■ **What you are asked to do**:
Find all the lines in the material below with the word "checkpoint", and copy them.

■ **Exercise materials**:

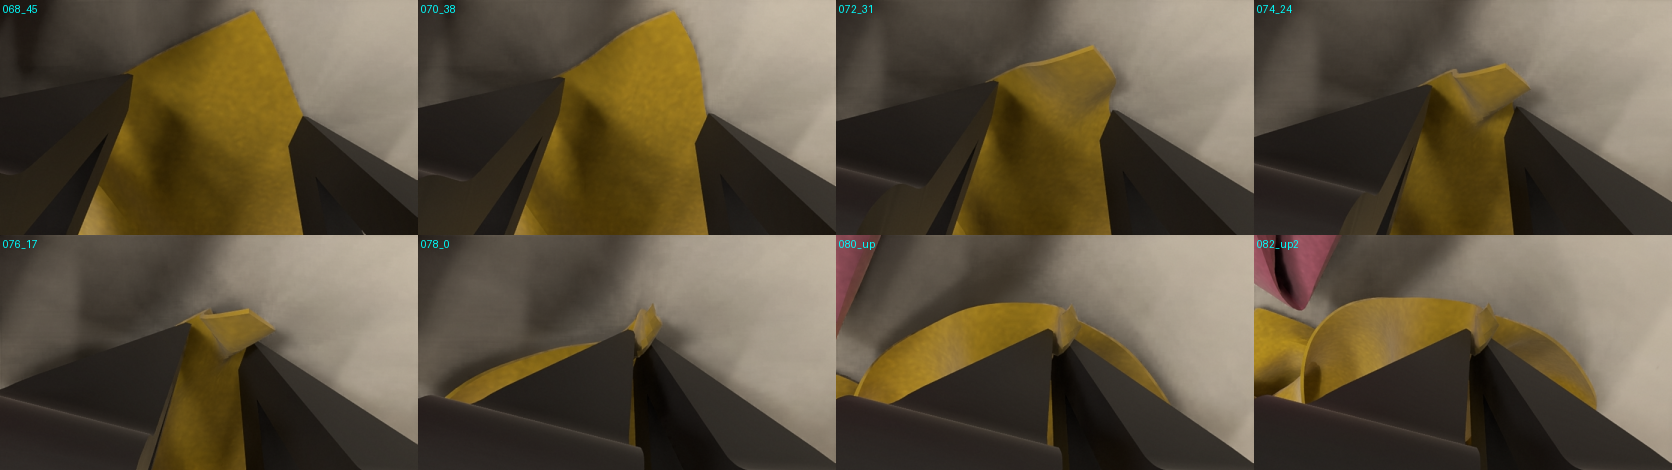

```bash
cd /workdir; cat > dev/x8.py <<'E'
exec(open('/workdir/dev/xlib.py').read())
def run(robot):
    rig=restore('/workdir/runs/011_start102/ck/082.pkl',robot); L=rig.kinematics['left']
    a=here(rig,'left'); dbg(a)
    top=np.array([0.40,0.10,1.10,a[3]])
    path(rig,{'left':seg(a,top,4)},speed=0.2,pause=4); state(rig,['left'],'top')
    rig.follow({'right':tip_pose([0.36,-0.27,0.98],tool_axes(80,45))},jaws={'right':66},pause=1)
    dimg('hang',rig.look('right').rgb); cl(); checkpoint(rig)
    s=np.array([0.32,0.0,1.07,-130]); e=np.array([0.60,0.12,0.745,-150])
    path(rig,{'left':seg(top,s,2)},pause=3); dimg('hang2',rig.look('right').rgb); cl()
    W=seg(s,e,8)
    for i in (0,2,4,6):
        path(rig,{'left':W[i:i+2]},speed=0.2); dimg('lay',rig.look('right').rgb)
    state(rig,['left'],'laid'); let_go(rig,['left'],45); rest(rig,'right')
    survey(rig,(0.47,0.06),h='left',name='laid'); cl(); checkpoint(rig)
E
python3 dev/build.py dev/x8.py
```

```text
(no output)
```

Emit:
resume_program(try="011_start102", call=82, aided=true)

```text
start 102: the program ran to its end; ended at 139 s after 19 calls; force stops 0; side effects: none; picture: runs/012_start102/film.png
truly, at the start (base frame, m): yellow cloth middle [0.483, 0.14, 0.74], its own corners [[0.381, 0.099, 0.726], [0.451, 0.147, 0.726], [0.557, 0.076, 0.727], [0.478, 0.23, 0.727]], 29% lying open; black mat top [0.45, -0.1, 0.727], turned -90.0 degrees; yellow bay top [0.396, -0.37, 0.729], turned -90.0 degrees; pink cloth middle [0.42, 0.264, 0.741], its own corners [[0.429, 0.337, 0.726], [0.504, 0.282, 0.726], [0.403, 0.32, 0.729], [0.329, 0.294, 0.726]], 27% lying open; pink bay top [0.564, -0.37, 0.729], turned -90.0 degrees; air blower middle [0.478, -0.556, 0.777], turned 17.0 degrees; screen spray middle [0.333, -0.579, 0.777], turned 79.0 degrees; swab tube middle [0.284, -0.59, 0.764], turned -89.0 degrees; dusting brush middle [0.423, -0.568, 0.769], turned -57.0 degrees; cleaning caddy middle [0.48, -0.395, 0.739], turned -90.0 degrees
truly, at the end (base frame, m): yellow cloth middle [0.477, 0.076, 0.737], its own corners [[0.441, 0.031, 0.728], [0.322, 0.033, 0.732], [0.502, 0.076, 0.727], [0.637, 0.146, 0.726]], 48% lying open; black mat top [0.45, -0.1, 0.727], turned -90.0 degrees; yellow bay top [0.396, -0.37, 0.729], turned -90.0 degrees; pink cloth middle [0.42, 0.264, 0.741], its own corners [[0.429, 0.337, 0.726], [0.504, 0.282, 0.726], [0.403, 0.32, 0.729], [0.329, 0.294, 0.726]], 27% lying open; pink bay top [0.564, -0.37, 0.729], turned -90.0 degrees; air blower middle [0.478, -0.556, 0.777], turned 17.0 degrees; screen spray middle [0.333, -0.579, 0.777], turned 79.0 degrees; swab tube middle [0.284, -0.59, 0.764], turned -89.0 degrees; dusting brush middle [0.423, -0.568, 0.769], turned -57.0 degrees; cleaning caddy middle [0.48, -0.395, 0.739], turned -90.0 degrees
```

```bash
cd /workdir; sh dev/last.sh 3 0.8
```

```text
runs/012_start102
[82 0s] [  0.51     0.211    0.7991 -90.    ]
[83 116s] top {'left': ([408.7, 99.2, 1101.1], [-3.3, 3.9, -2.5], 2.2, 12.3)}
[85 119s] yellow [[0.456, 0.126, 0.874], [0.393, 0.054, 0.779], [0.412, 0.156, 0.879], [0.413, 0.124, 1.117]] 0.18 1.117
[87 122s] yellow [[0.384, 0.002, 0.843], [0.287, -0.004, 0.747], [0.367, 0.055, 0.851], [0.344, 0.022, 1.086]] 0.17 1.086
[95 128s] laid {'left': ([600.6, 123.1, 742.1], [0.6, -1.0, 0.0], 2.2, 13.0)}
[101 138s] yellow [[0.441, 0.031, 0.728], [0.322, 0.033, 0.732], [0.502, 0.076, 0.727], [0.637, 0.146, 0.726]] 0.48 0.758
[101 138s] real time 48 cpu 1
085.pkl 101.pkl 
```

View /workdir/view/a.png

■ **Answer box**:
    dimg('hang',rig.look('right').rgb); cl(); checkpoint(rig)
    survey(rig,(0.47,0.06),h='left',name='laid'); cl(); checkpoint(rig)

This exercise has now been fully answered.